Here are some reasons why.
|After a series-long physical battle, Chris Pronger and Dustin Byfuglien shake hands. (Getty Images)|
The offense: The gunners were out throughout the playoffs, but it really became noticeable during the Finals which turned out to be one of the highest-scoring in history. With 47 goals combined, Chicago and Philadelphia produced the highest total since 1980 and the second-highest for six games ever. Both teams talked about defense, but the games tended to be track meets with lots of pace and quick transitions that produced plenty of scoring chances. It says that you can win a Stanley Cup by having teams play to win instead of not to lose.

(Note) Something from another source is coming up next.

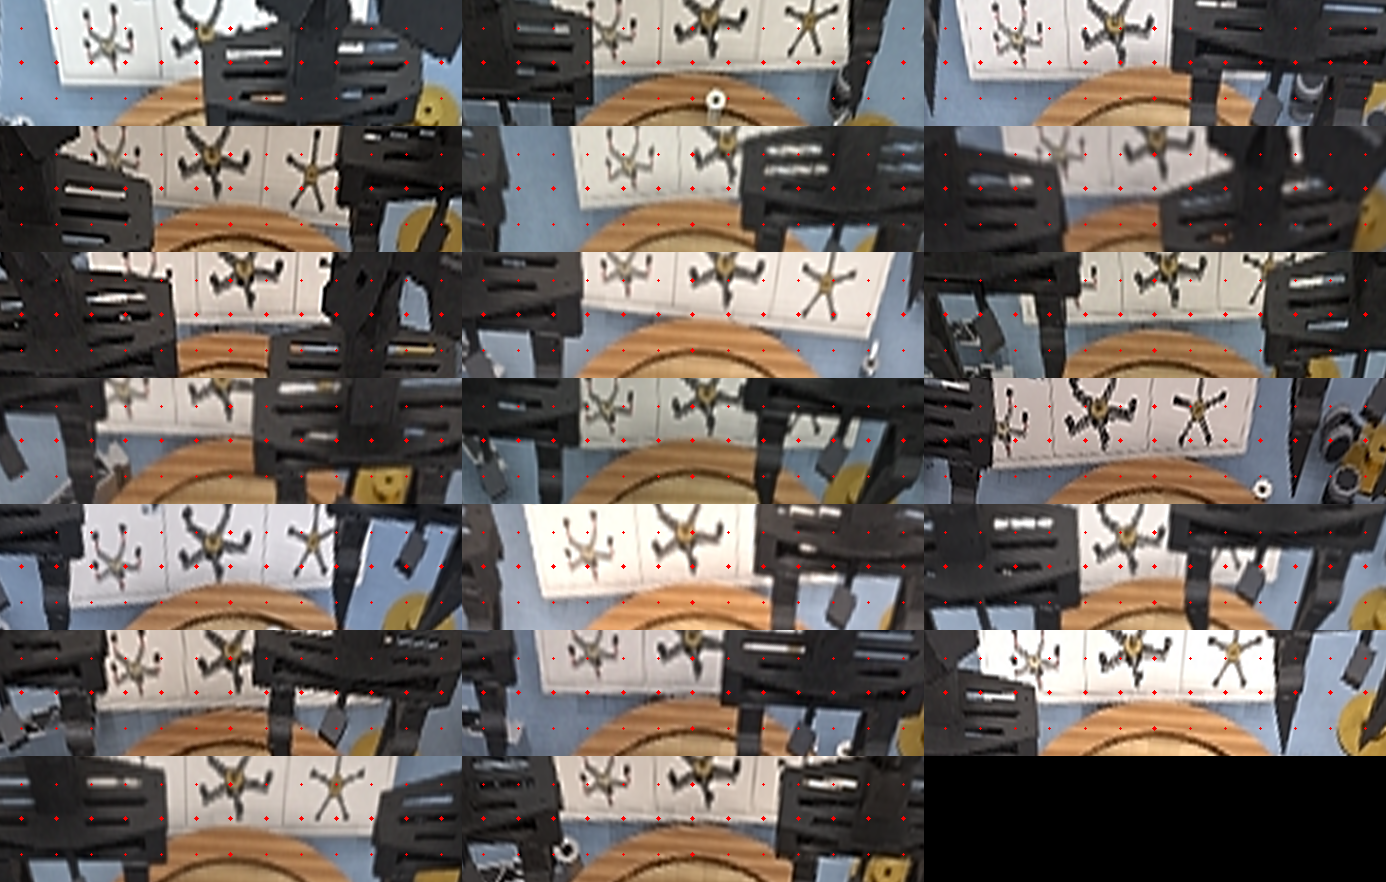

The upsets: Parity really does exist in the NHL. And the lesson is that if you can just get to the playoffs, you can go far because teams that barely squeak into the playoffs have knocked out teams that finished in another postal code -- despite the odds. The Flyers rebounded from losing the first three games of round two against Boston, which was historic if not necessarily an upset coming against a team that barely finished ahead in the standings. Still, Phoenix was an underdog that forced a Game 7 at home against Detroit, and the Kings were killing the Canucks for several games with their power play, but the poster kids were in Montreal where the Canadiens beat Presidents' Trophy-winning Washington and defending Stanley Cup-champion Pittsburgh. Those were upsets in every sense of the term, not the least reason being that both took Game 7 wins on the road.
The breakout stars: In the Finals, chances are you finally noticed how good a center Philadelphia’s Claude Giroux really is. Teammate Ville Leino probably caught your eye, while the same thing goes for Chicago’s Dave Bolland and Kris Versteeg. But several other young players grew up fast in this postseason, despite being long gone by the time the Finals began. Among them Canadiens goalie Jaroslav Halak, Ottawa rookie Erik Karlsson, Kings defenseman Drew Doughty, San Jose’s Joe Pavelski and Boston’s David Krejci.
Top 10 moments
1. Patrick Kane’s on-ice celebration in overtime, while everyone else was trying to figure why he was so happy.
2. Flyers captain Mike Richards coming from behind the Chicago net to steal the puck from Niklas Hjarmalsson and score a shorthanded goal in Game 4.
3. Dustin Byfuglien flattening Chris Pronger in Game 5 and making an even bigger statement with two goals and two assists in a pivotal game.
4. Sidney Crosby playing catch-me-if-you can with Ottawa’s Jason Spezza behind the net before setting up the winning goal for Pittsburgh in Game 2 of their series.
5. The Sharks’ Dan Boyle making a bad pass that ended up in his own net to give Colorado an overtime win over San Jose after being outshot by 51-16 in the game.
6. Boston’s 42-year-old Mark Recchi separating Buffalo’s Tim Kennedy from the puck deep in Buffalo’s end before setting up the winning goal in Game 3 of the opening round.
7. The fancy footwork by Philadelphia’s Giroux on the Game 3 overtime winner against Chicago after the Flyers had a goal called back on review moments earlier.
8. Bolland agitating San Jose’ Joe Thornton enough to draw a slashing penalty off a faceoff that created a pivotal power play in Game 2, the game that turned the series for Chicago.
9. Patrick Kane’s shorthanded goal in the dying seconds of Game 5 against Nashville. It set the stage for an overtime win that kept Chicago's Cup run from being derailed almost before it started.
10. All of Chris Pronger’s podium sessions with the media during the Stanley Cup Finals.
They said it
"There’s an awful lot of you guys and it's an awful lot of questions. Some of them can be monotonous, [but] I think we all understand the game is there for good entertainment. It's not every day you have the opportunity to be here at the Stanley Cup Finals. You have to relish it." -- Pronger on how he handled having been made available to the media on the very day of the Final.